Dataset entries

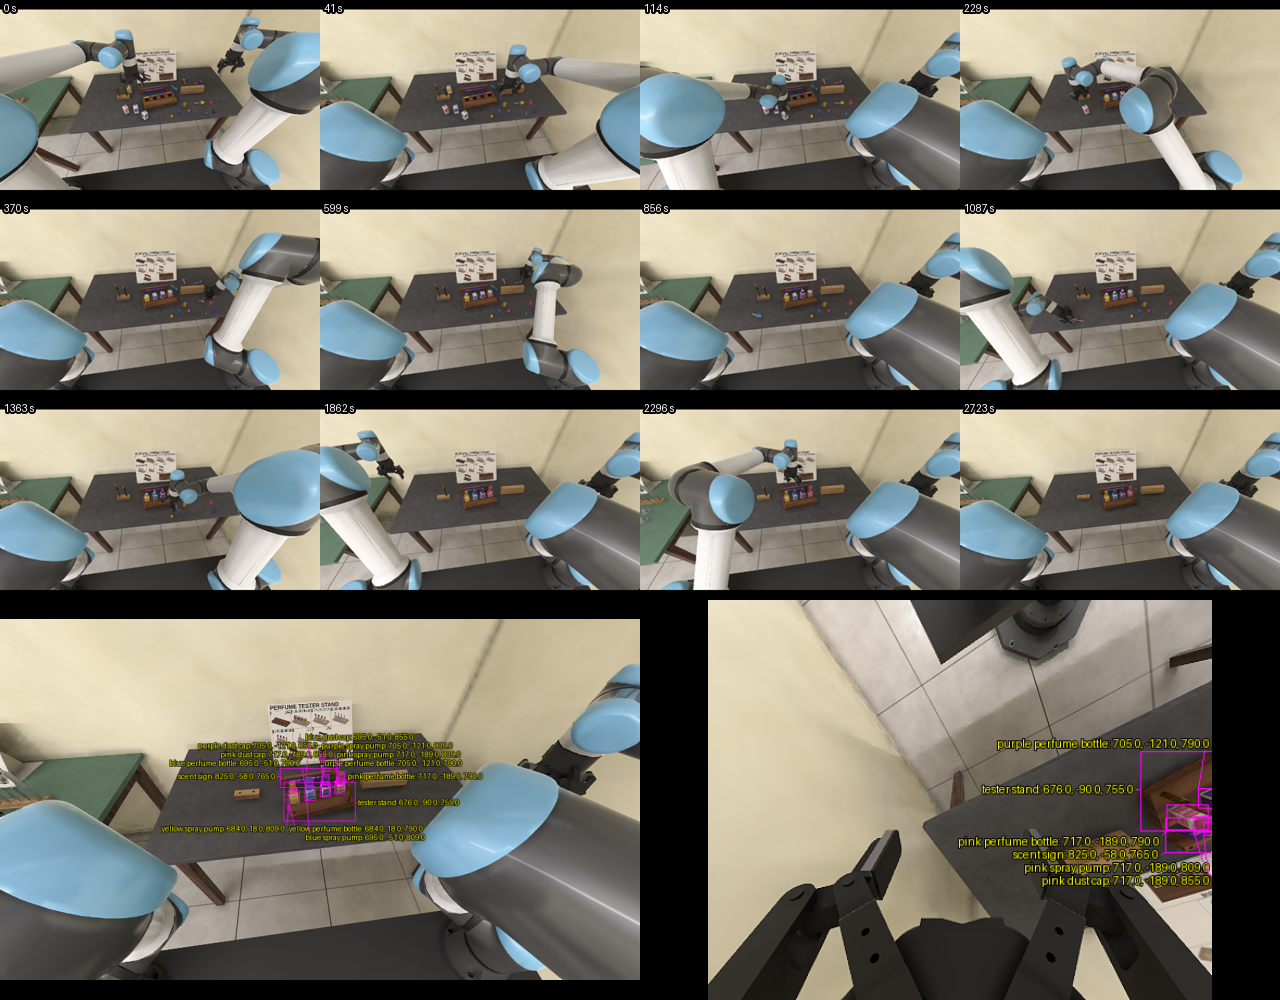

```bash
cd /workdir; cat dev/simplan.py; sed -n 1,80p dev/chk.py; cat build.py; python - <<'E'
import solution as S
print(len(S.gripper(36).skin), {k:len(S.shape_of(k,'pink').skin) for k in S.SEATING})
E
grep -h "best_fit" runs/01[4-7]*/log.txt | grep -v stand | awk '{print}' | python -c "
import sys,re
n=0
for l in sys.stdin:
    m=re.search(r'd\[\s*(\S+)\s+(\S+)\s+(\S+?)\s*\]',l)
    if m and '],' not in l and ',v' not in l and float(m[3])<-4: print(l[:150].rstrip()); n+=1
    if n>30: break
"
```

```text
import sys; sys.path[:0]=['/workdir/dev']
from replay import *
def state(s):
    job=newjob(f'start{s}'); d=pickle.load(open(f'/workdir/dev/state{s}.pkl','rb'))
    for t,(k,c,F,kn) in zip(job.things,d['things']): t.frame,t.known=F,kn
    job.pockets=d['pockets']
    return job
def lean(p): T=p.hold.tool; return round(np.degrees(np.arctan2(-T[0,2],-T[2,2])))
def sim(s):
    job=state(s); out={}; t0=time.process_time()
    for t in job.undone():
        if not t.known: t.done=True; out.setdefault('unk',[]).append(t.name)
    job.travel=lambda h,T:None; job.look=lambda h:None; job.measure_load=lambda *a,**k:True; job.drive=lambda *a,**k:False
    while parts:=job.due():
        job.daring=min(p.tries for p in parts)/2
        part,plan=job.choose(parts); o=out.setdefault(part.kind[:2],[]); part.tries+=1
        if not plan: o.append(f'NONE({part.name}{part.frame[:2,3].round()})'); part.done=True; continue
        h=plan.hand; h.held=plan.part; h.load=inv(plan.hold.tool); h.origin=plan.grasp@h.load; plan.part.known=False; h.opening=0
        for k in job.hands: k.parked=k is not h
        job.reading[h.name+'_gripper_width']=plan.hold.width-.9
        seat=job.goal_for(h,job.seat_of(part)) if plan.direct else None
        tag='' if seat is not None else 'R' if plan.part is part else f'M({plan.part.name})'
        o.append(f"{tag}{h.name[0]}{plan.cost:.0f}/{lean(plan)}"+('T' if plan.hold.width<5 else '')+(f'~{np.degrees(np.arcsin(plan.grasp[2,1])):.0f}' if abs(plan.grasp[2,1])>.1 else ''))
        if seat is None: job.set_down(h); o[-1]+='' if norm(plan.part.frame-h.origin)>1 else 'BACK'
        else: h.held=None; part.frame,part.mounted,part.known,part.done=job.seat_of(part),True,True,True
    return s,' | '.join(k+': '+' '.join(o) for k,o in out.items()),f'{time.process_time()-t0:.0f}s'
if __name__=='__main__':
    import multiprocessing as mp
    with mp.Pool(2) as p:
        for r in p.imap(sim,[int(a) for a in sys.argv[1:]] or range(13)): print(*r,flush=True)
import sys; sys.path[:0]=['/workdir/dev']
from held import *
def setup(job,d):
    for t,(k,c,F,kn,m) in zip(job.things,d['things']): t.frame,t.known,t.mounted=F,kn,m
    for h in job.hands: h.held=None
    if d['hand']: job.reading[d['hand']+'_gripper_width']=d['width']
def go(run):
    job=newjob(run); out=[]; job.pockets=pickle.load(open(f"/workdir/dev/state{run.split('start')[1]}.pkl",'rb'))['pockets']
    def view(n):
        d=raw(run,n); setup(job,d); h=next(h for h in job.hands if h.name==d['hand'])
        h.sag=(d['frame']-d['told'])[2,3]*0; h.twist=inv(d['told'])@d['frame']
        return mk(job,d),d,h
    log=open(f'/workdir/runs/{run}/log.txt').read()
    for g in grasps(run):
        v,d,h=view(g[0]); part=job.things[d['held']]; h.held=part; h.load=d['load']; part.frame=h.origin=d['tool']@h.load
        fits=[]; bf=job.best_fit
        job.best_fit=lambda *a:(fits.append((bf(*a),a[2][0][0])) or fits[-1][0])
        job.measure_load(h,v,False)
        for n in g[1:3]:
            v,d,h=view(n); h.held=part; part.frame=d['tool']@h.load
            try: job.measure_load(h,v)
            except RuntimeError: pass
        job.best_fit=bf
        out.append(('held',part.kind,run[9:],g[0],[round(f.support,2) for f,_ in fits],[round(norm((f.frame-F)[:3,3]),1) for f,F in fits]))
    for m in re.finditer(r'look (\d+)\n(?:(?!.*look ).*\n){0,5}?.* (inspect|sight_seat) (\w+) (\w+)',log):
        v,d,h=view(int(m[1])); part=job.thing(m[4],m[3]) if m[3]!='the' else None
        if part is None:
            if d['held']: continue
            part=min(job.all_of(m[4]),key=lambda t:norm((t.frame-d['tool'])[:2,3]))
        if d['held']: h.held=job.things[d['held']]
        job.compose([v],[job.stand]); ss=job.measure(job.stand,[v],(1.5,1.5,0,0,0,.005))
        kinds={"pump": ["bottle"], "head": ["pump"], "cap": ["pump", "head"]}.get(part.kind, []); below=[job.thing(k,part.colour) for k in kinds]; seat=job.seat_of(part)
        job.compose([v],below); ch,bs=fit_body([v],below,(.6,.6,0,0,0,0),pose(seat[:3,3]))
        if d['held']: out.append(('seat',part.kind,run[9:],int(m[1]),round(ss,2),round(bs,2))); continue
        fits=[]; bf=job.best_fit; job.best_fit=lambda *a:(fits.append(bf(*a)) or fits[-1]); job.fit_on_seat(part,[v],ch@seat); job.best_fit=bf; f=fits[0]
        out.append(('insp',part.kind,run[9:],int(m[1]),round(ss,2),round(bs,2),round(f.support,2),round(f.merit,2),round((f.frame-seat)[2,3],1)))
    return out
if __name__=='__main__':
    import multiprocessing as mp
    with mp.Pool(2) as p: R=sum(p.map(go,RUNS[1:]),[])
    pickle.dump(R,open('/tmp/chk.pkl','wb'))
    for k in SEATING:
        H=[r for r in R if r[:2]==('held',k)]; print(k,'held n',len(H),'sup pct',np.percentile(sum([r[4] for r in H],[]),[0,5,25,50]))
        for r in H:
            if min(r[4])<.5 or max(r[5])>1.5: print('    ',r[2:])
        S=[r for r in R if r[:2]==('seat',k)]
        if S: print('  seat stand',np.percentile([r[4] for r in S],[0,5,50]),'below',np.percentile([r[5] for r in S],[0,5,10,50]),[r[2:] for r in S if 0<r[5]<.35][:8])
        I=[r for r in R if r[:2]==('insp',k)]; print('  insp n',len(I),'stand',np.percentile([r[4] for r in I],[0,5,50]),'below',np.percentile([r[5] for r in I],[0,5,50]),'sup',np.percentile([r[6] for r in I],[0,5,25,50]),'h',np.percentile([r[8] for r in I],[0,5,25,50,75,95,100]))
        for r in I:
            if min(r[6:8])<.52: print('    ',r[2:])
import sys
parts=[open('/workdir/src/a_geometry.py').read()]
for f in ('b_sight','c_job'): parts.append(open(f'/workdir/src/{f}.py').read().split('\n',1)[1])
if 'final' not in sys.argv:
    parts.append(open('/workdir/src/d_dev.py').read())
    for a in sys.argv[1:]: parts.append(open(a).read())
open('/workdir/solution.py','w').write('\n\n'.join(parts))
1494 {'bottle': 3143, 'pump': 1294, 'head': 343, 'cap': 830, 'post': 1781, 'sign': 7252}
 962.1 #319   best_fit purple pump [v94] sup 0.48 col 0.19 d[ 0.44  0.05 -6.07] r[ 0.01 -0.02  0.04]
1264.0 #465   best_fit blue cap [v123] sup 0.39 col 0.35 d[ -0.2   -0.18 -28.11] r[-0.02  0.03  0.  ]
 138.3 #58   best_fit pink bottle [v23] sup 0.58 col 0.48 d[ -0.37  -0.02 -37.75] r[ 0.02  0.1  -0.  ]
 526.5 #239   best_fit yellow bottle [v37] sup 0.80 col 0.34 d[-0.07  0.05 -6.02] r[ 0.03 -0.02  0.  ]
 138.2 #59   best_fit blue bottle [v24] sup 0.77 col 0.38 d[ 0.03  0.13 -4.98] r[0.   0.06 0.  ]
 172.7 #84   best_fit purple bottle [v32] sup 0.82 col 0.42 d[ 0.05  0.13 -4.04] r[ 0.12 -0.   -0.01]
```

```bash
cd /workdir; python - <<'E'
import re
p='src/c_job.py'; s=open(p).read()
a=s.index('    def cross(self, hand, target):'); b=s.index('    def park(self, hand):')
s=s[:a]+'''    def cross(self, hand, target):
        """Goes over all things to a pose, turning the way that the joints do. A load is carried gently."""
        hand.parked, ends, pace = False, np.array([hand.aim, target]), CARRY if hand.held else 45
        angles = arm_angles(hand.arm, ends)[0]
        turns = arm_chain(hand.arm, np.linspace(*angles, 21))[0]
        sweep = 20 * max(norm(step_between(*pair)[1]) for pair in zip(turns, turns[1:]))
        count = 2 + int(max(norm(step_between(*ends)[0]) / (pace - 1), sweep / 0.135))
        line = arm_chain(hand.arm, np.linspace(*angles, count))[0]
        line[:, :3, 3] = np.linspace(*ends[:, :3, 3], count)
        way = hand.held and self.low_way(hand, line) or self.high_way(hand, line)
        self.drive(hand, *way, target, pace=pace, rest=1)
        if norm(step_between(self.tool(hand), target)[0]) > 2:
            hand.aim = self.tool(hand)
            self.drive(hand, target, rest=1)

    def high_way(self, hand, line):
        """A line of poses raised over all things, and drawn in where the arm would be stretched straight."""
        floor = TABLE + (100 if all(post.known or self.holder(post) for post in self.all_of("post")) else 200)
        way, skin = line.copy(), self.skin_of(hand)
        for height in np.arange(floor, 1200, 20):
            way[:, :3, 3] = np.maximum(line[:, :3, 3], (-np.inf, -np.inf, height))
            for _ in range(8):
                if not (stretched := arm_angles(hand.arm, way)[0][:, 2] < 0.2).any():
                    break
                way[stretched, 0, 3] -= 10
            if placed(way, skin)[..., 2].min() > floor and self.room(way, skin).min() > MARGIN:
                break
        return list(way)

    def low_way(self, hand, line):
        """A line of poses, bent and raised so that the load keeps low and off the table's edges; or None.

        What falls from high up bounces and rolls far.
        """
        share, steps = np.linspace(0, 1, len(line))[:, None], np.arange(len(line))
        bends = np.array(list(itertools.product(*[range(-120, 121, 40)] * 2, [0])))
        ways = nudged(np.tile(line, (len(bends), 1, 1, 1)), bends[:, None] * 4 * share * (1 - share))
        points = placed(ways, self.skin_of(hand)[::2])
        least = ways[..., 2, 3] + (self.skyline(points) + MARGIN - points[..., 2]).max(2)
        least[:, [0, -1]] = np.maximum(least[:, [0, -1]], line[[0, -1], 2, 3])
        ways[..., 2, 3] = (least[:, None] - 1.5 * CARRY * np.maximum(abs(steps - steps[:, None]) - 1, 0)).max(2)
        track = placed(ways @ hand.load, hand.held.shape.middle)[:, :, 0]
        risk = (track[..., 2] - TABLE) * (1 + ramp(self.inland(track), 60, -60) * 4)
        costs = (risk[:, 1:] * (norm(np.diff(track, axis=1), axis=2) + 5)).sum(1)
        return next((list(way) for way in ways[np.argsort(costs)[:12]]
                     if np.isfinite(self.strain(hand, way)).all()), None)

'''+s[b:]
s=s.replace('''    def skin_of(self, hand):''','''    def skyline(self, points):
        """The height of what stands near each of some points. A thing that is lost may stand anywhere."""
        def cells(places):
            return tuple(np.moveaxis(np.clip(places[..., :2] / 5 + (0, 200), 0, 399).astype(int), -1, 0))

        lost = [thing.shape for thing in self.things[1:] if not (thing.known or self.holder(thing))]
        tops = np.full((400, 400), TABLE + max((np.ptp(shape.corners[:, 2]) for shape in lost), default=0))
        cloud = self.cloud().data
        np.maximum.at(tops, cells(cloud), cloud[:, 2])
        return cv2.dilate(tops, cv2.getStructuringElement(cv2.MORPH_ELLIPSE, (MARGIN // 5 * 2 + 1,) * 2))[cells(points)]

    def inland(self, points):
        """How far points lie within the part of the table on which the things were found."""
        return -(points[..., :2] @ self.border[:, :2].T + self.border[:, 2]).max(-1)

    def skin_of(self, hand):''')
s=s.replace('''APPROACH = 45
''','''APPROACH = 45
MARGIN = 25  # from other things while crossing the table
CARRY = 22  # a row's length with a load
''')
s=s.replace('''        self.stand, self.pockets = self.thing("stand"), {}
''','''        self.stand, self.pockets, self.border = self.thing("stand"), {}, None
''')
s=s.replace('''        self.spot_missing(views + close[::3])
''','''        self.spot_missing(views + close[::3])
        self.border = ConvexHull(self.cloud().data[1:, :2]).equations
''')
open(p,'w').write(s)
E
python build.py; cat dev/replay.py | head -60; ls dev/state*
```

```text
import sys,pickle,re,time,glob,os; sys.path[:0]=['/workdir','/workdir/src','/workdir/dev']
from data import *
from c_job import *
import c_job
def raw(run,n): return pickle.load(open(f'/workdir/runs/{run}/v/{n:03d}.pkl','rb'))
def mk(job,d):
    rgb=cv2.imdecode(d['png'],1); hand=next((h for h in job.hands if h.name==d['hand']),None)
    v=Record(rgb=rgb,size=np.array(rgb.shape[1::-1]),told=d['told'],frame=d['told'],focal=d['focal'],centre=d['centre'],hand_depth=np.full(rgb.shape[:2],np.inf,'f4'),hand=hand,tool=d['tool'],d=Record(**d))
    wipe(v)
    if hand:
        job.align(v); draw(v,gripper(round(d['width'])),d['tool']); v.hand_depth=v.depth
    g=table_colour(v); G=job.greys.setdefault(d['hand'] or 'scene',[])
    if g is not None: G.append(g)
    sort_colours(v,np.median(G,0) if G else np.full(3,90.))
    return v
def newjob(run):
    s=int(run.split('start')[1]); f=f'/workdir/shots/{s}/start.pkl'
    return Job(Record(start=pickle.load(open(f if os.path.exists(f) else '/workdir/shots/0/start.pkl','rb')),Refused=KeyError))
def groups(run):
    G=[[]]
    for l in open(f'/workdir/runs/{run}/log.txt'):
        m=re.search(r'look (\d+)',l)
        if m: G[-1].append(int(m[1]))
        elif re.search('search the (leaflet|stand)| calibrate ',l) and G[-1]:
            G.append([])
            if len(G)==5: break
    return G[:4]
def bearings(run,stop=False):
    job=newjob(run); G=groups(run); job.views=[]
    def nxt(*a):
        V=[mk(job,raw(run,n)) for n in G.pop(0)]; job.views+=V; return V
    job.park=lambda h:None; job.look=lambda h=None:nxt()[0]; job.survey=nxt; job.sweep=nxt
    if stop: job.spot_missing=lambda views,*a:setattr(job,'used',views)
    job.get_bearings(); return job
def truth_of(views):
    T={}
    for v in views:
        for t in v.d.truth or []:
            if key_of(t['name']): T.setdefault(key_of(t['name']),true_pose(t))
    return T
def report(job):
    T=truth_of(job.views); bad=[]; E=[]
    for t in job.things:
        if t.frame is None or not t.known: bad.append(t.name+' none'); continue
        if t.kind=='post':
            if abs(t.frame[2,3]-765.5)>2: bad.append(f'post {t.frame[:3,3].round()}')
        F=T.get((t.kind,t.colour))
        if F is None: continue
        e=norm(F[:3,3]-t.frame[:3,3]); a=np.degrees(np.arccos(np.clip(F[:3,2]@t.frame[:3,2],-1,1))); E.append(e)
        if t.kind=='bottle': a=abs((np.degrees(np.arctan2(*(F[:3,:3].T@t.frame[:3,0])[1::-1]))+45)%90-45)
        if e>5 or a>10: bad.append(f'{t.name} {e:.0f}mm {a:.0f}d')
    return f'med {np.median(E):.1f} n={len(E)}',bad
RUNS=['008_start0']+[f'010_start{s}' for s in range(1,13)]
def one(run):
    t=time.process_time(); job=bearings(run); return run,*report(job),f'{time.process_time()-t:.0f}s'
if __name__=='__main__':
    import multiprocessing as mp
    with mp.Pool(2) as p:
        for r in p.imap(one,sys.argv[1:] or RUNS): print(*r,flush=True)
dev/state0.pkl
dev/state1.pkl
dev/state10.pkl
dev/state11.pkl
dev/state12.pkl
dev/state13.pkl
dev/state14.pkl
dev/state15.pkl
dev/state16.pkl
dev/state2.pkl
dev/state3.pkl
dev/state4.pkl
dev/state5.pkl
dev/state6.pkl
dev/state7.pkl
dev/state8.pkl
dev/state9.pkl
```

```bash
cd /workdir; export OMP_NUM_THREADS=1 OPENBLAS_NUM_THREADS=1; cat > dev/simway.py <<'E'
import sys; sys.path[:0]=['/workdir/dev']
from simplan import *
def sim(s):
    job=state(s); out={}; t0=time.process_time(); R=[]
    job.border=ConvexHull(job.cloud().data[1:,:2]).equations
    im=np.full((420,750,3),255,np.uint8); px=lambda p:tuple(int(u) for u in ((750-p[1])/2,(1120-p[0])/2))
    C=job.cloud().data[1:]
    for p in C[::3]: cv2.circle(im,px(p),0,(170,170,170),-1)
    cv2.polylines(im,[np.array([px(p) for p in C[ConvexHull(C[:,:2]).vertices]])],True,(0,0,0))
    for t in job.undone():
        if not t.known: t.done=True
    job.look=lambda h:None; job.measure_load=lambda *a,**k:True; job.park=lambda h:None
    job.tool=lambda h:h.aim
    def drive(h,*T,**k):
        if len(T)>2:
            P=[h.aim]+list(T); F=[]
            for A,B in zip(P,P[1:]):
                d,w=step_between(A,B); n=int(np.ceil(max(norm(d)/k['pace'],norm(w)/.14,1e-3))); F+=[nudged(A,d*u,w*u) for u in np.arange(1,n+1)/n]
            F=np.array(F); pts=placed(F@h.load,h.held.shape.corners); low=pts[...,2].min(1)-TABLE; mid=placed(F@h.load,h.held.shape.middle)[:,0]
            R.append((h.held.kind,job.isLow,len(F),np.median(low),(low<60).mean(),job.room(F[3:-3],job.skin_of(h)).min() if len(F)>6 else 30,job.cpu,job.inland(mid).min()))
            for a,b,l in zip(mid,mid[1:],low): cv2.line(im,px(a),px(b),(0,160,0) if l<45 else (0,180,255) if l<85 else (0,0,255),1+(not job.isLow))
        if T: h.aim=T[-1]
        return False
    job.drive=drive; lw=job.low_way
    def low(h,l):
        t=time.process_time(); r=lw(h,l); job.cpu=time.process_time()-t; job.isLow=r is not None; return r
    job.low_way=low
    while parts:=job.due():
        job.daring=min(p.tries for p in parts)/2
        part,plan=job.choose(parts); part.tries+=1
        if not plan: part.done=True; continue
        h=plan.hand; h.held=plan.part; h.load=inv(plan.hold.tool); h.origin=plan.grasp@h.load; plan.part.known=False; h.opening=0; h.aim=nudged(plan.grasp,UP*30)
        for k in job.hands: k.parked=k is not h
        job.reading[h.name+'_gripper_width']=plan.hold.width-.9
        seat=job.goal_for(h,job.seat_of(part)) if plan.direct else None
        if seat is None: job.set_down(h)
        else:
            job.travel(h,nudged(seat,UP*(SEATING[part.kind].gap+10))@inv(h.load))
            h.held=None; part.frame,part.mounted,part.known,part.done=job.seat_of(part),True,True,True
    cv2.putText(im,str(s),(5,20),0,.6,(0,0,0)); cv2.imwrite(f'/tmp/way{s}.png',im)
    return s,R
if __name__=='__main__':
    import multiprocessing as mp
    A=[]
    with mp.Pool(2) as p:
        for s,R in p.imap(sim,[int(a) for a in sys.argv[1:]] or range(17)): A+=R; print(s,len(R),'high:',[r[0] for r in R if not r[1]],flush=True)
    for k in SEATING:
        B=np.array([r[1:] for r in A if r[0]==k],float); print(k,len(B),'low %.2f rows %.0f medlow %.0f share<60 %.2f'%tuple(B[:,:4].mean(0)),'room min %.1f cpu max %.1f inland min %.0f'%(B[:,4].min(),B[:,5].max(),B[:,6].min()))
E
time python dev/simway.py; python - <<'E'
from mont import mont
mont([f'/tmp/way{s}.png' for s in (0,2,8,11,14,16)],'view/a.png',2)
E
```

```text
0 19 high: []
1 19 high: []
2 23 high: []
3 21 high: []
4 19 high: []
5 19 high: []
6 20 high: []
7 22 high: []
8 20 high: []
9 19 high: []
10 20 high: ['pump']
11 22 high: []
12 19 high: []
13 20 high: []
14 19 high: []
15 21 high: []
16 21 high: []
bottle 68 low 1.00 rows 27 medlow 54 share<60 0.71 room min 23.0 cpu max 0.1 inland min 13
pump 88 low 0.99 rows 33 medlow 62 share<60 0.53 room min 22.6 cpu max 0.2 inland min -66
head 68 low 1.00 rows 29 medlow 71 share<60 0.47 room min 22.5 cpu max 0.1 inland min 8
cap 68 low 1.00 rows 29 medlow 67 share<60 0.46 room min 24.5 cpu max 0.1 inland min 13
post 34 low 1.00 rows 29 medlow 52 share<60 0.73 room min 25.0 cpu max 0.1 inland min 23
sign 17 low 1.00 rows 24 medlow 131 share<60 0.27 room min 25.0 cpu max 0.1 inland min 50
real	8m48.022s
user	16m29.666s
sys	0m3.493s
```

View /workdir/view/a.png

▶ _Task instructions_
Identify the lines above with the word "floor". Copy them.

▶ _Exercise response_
        floor = TABLE + (100 if all(post.known or self.holder(post) for post in self.all_of("post")) else 200)
        for height in np.arange(floor, 1200, 20):
            if placed(way, skin)[..., 2].min() > floor and self.room(way, skin).min() > MARGIN:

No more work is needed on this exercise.